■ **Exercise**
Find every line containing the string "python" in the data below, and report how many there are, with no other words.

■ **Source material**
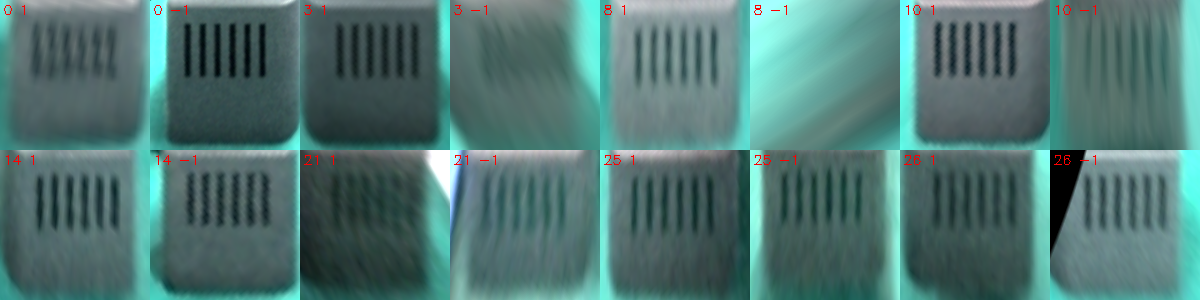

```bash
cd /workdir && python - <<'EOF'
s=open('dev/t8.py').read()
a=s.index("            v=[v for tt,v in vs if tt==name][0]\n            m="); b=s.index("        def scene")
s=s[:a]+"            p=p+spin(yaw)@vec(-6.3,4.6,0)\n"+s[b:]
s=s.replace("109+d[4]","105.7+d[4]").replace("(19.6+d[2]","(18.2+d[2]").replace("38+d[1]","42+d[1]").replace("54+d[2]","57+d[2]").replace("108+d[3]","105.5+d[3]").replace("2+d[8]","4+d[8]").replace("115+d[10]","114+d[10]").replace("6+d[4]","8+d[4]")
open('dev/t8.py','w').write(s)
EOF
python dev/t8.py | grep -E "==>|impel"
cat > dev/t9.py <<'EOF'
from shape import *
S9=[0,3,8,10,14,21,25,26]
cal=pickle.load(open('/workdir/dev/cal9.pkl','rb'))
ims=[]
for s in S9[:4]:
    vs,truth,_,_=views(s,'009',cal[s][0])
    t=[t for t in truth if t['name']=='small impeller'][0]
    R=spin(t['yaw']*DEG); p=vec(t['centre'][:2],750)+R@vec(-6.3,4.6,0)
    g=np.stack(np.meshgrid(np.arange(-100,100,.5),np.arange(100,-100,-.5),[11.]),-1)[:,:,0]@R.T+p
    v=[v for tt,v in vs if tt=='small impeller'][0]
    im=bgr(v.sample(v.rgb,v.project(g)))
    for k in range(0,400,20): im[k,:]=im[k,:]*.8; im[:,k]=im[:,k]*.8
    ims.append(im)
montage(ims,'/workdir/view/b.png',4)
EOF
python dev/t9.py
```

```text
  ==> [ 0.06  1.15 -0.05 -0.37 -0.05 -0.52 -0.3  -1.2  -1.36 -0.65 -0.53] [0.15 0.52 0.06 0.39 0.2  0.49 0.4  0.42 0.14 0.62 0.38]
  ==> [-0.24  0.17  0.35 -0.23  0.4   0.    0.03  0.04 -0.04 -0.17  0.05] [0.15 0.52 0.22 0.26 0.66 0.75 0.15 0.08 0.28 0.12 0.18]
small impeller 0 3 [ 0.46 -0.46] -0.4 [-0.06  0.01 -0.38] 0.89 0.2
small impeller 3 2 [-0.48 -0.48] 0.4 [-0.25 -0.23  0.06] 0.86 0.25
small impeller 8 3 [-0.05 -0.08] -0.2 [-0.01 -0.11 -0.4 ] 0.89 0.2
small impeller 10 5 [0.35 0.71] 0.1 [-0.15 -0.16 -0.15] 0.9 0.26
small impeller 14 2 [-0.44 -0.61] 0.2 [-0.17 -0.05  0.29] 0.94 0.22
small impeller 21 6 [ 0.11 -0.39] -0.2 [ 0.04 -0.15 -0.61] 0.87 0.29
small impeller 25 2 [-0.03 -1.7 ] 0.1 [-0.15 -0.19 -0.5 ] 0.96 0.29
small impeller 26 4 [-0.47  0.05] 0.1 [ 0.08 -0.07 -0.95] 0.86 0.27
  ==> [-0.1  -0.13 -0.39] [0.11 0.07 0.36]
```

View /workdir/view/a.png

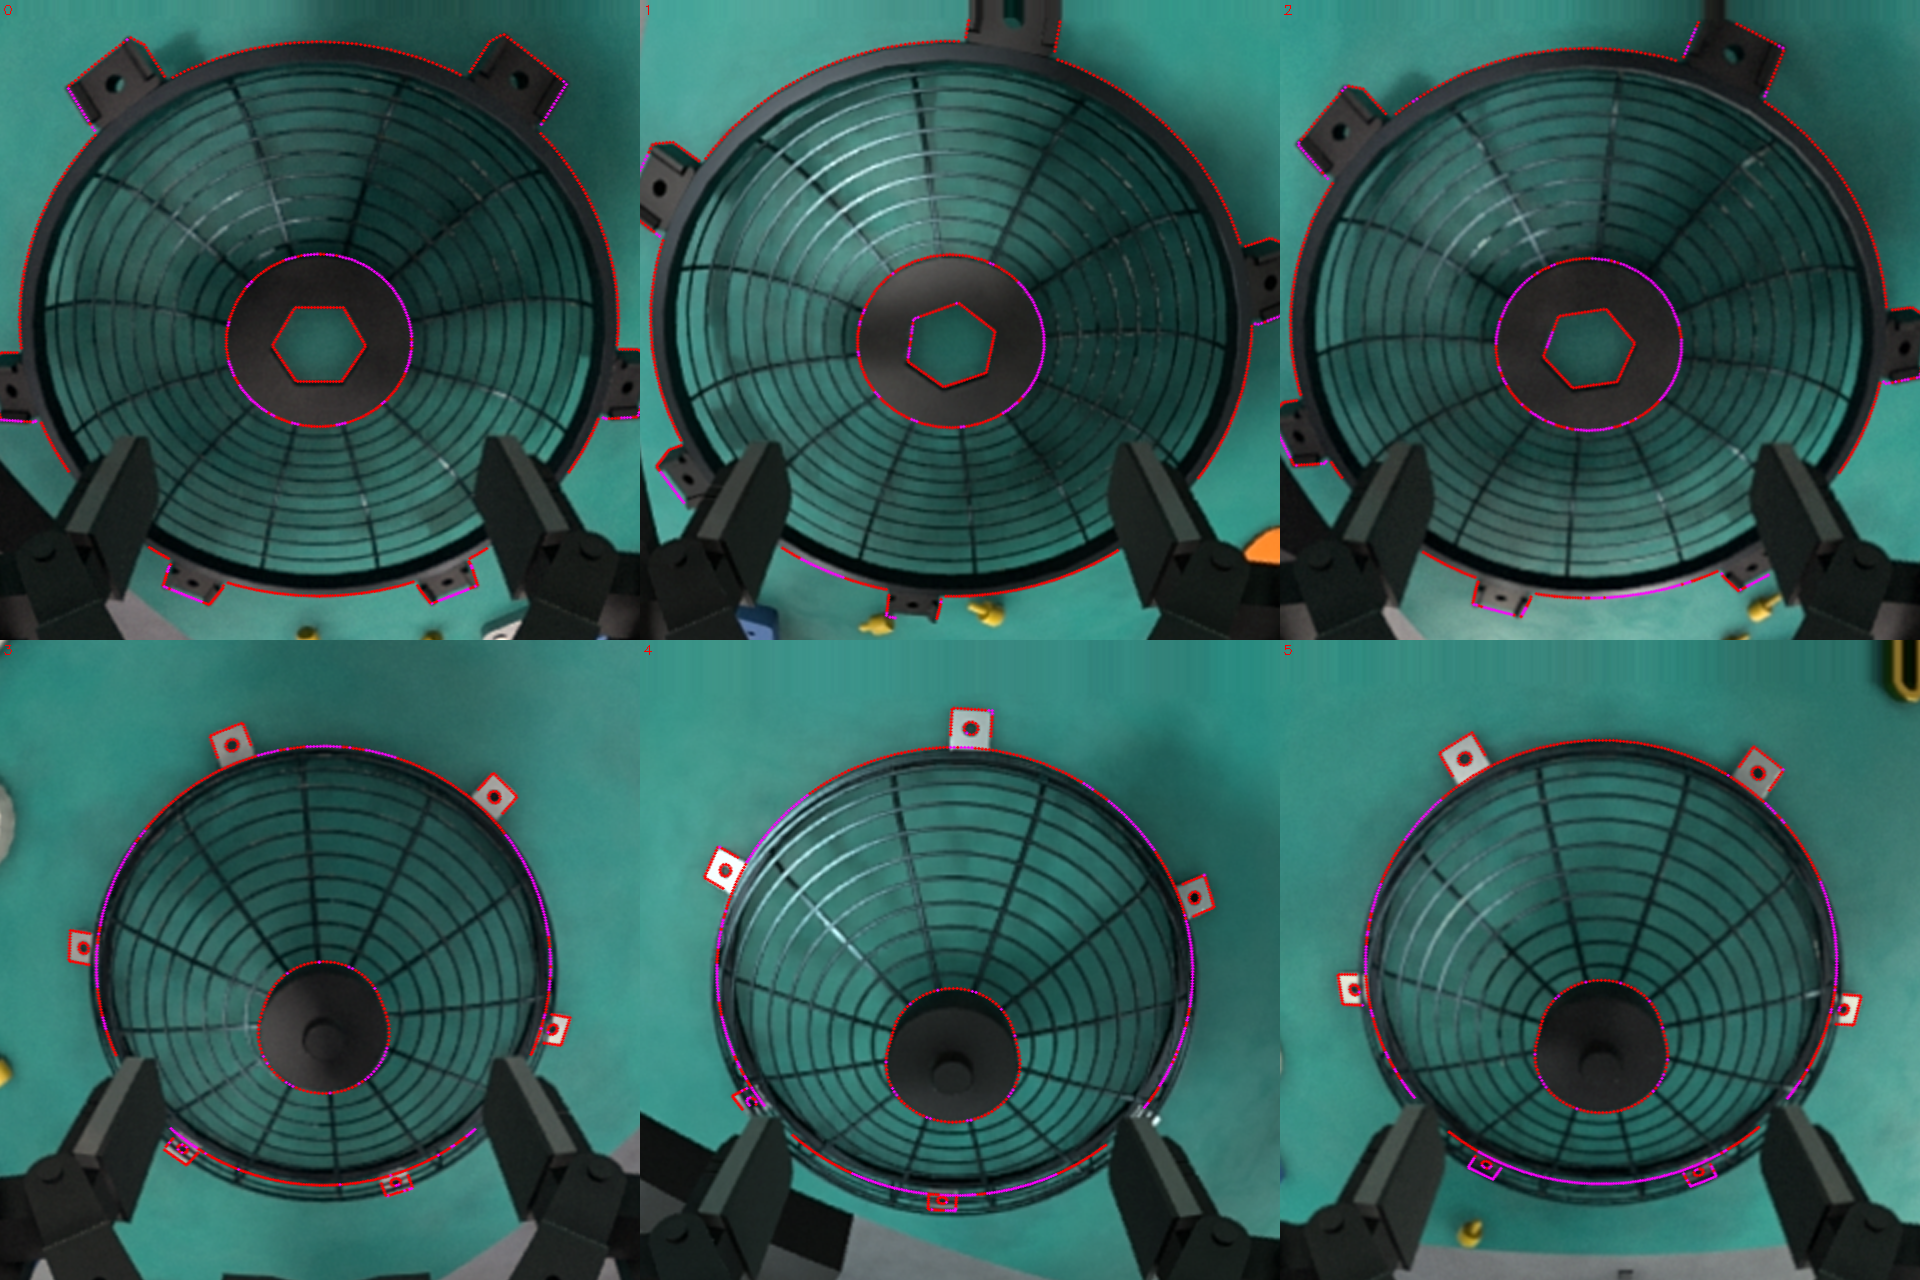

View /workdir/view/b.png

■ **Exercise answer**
3